By Tess Stynes 

Halliburton Co.'s second-quarter earnings plunged 93% amid weak demand for its oil-and-gas drilling and fracking expertise, particularly in North America, the company said Monday.

Still, shares rose 2.3% to $40.91 in midmorning trade, as per-share earnings and revenue beat expectations.

The energy sector has been facing headwinds from lower crude-oil prices around the world, but particularly in the U.S., where shale producers have dialed back their operations. Like other oil-field services companies, Halliburton has cut costs-- and jobs--as clients reduced spending on exploration and production activities and pressured their service providers for deep discounts in the face of weak fuel prices.

In the latest quarter, Halliburton reported that revenue in its North America business declined 39% to $2.67 billion.

Though oil prices have struggled in recent weeks, hampering what was beginning to look like a recovery in U.S. drilling activity, Halliburton still expects oil-field activity could begin to recover in the coming months.

The rig count shouldn't drop further, but the recovery in oil drilling will be slow going, Dave Lesar, chief executive of Halliburton, told analysts and investors on a call Monday.

"To sum things up, this is a damn tough market, one of the toughest ones that I've ever been through. And I don't believe anyone on the call can accurately predict when commodity prices will rebound and rig counts will recover in the U.S. or the international markets, and neither can I, " he said. "What I do believe is that when the recovery occurs, North America will offer the greatest upside and that Halliburton will be the best position to lead the way."

Rival oil-field service firm Schlumberger said last week that it expects the North American rig count to begin to rebound in the second half of the year. That company also reported a steep earnings drop for the second quarter. Schlumberger profits fell 30% amid plunging revenue, with a significant decline seen in North America.

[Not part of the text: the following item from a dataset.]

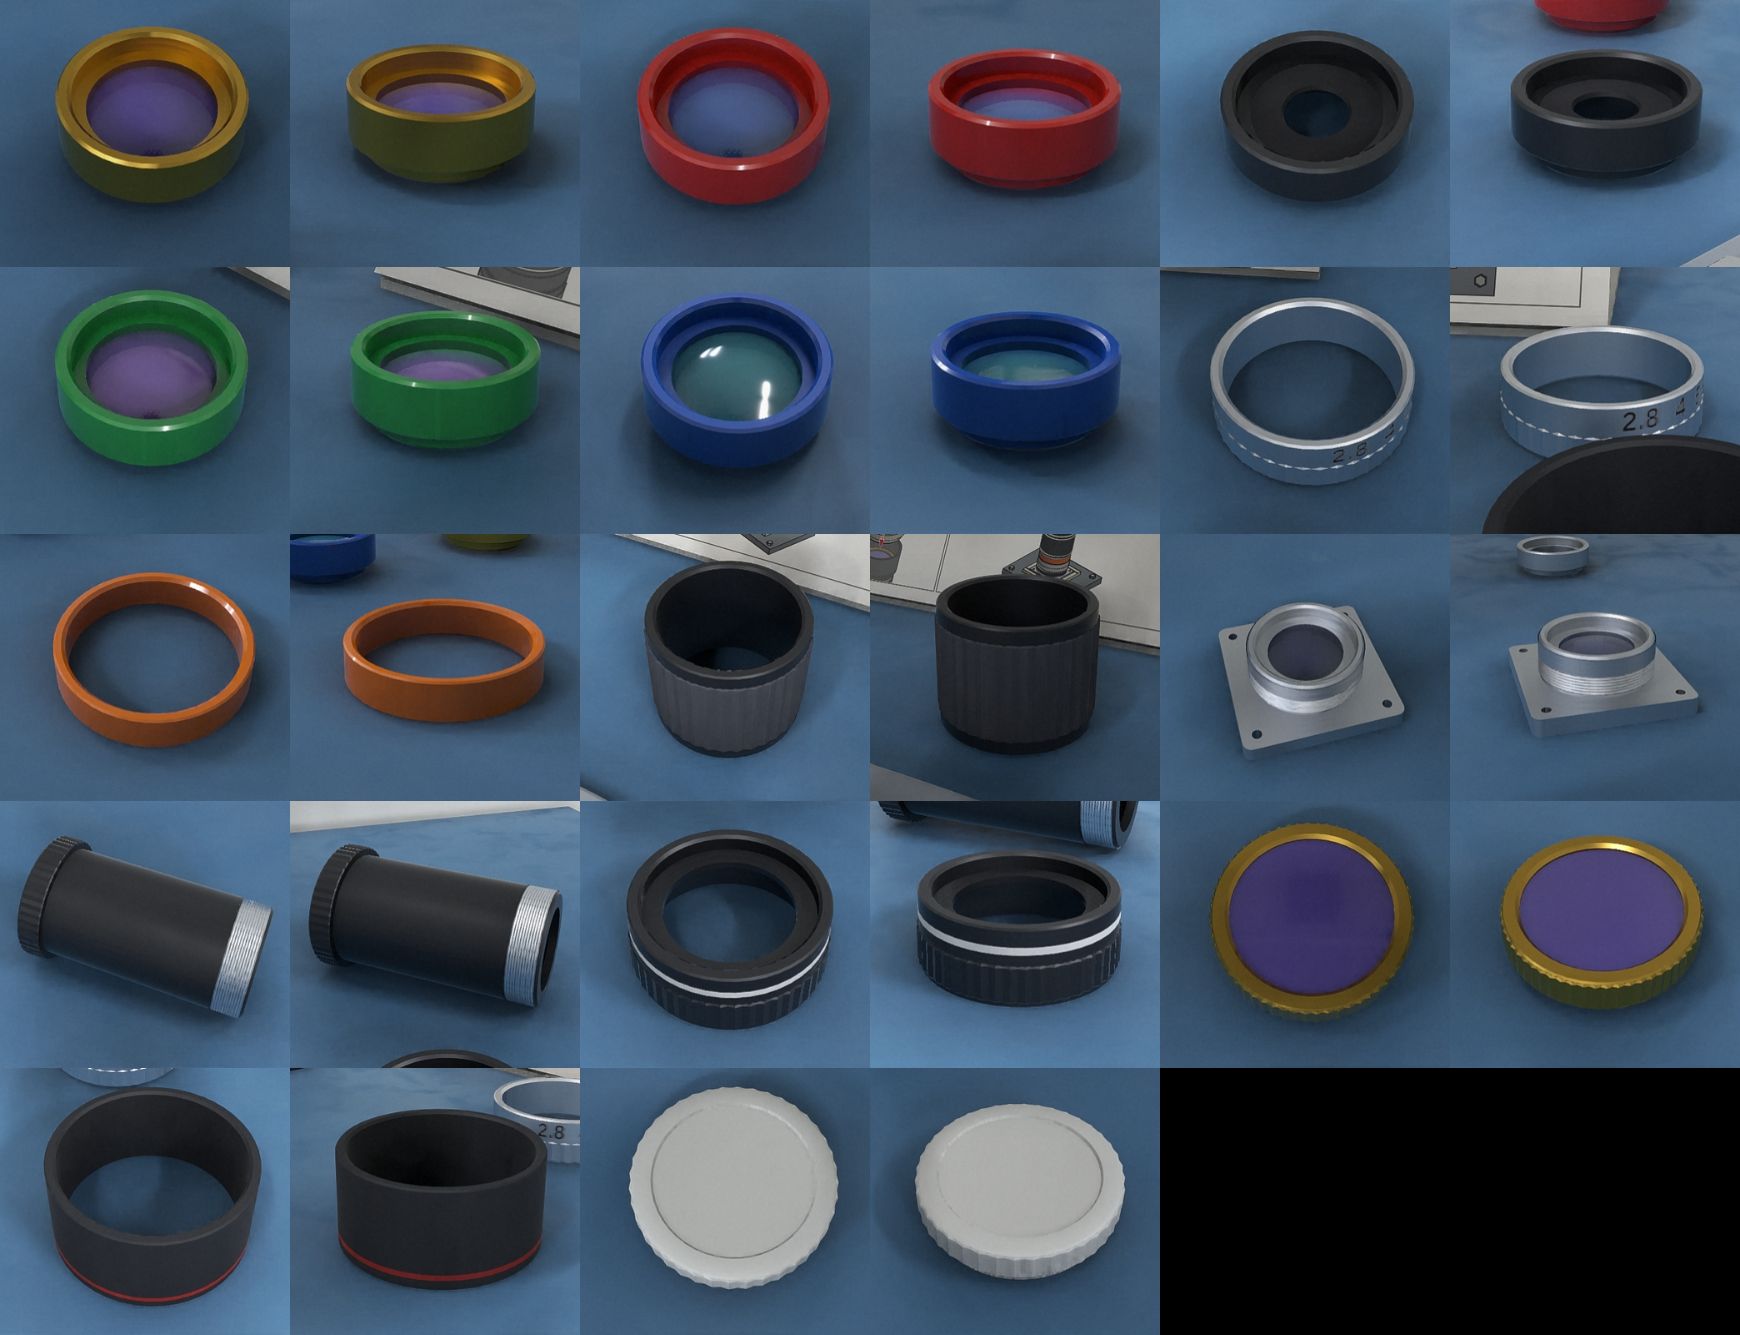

Halliburton, the second largest oil-field-services company behind Schlumberger and a bellwether for the industry, is in the process of acquiring smaller rival Baker Hughes Inc. The deal still requires approval by antitrust regulators. Baker Hughes is set to report second-quarter results on Tuesday.

"We are pleased with the progress of the proposed Baker Hughes acquisition, as evidenced by our recently announced timing agreement with the U.S. Department of Justice," Mr. Lesar said, adding that Halliburton has received an initial round of bids on previously announced asset sales and is pleased with the level of interest and prices offered.

Overall, Halliburton reported a profit of $54 million, or 6 cents a share, down from $774 million, or 91 cents a share, a year earlier. Excluding restructuring-related charges, costs related to its Baker Hughes and other items, earnings from continuing operations fell to 44 cents from 49 cents. Revenue tumbled 26% to $5.92 billion.

Analysts polled by Thomson Reuters expected per-share profit of 29 cents and revenue of $5.78 billion.